Responsible Disclosure is a vulnerability disclosure model, where stakeholders agree to not take it public for a period of time so that a patch can be created. Zero-day attacks are during the window of responsible disclosure, my opinion is that zero-day is from the time the first exploit code is written until it a patch is released, this does not include machines that are not patched.

But how long should this zero-day period go for? IBM seems to think 1137 days is okay according to ZDI-CAN-200, what about Microsoft waiting 353 days on ZDI-CAN-527, Microsoft by the way has 7 vulnerabilities over 31 days old. These vulnerabilities put you the computer user at risk, no one wants to tell you that your sense of security because your anti-virus and malware protection is up to date that you are not actually protected except by the stupid. The smart are still going to take advantage of your computer and you and to be honest there is nothing you can do to stop it. So should a researcher who finds a bug wait 1137 days to publicly bring the vulnerability out? What is acceptable?

Do we require responsible disclosure? Sure people will use any exploit code that works, and public disclosure with exploit code will cause a rise in that exploit being used. I am willing however to say that the computers that are compromised with public exploit code will be compromised anyways. So is there really a rise in cyber attacks after exploit code is released? How do they know? The vulnerability was not disclosed to them, which means the machines could have been infected previously and only now are we starting to see the signatures.

Will a patch come quicker if it is publicly disclosed? Many would say yes, and I would agree because it becomes a bigger issue if vendors cannot sit on known bugs with exploit code. The community of administrators and such that will get the security advisory will also be looking to secure the computers in their environment, many of these administrators share fixes and will share a work around with others so that everyone can benefit.

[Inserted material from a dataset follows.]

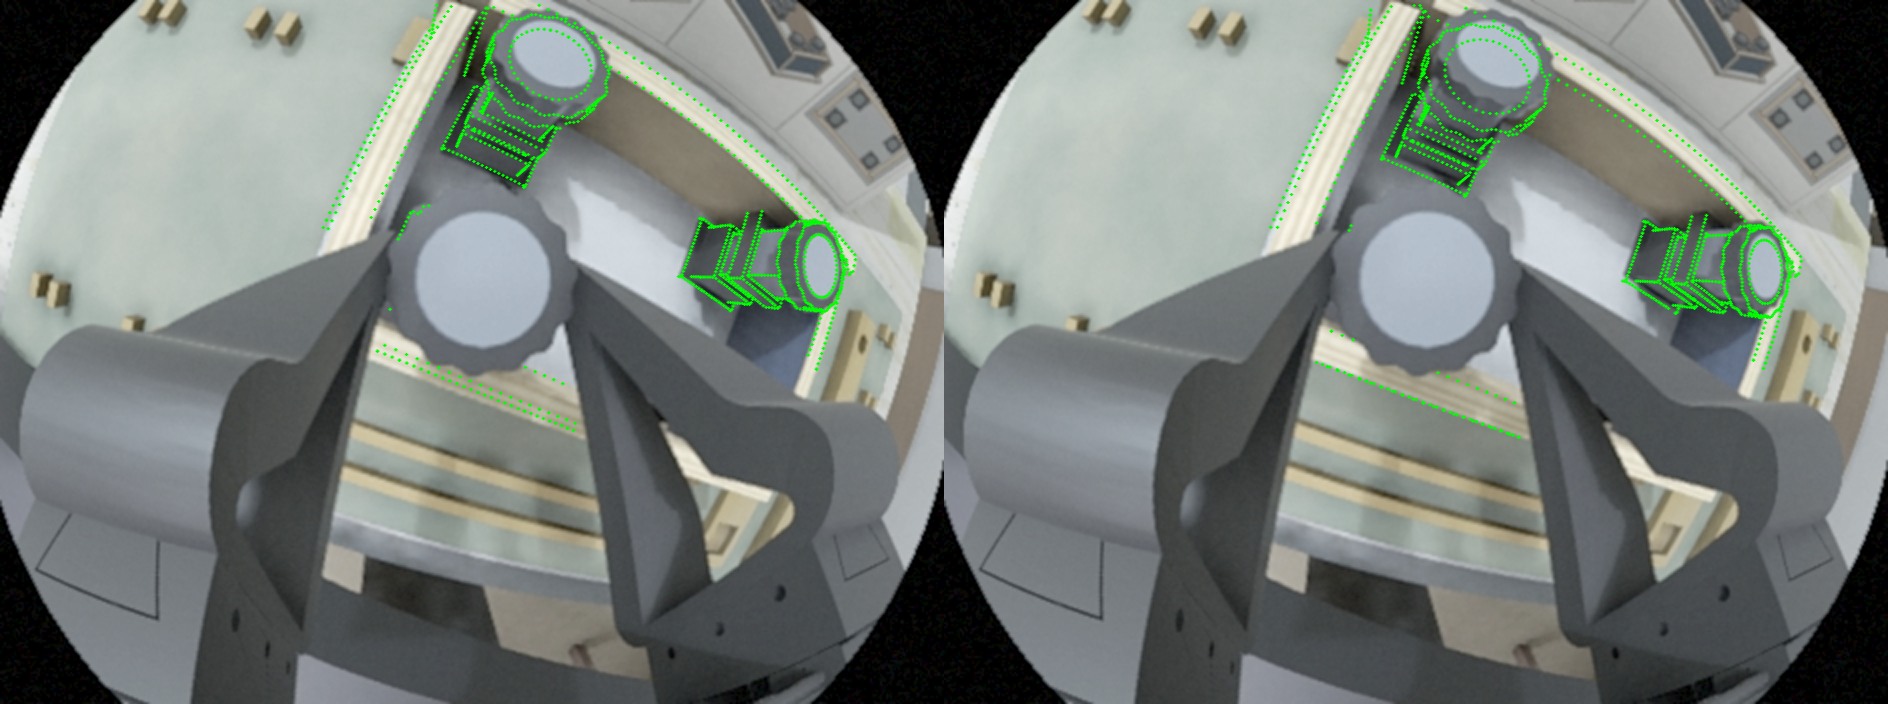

Responsible Disclosure is really created so that the vendor can save face, if we disrupt the illusion of users being secure we may not be able to sell them as many security tools that will not actually secure the user. In my eyes responsible disclosure while nice should not be the end all be all, I believe that some bugs/vulnerabilities require immediate public exposure. I also am of a belief that public disclosure on some bugs may cause a rise in attacks but can lower the costs of such attacks. If Nimda/Code Red was publicly disclosed could the damages have been lower?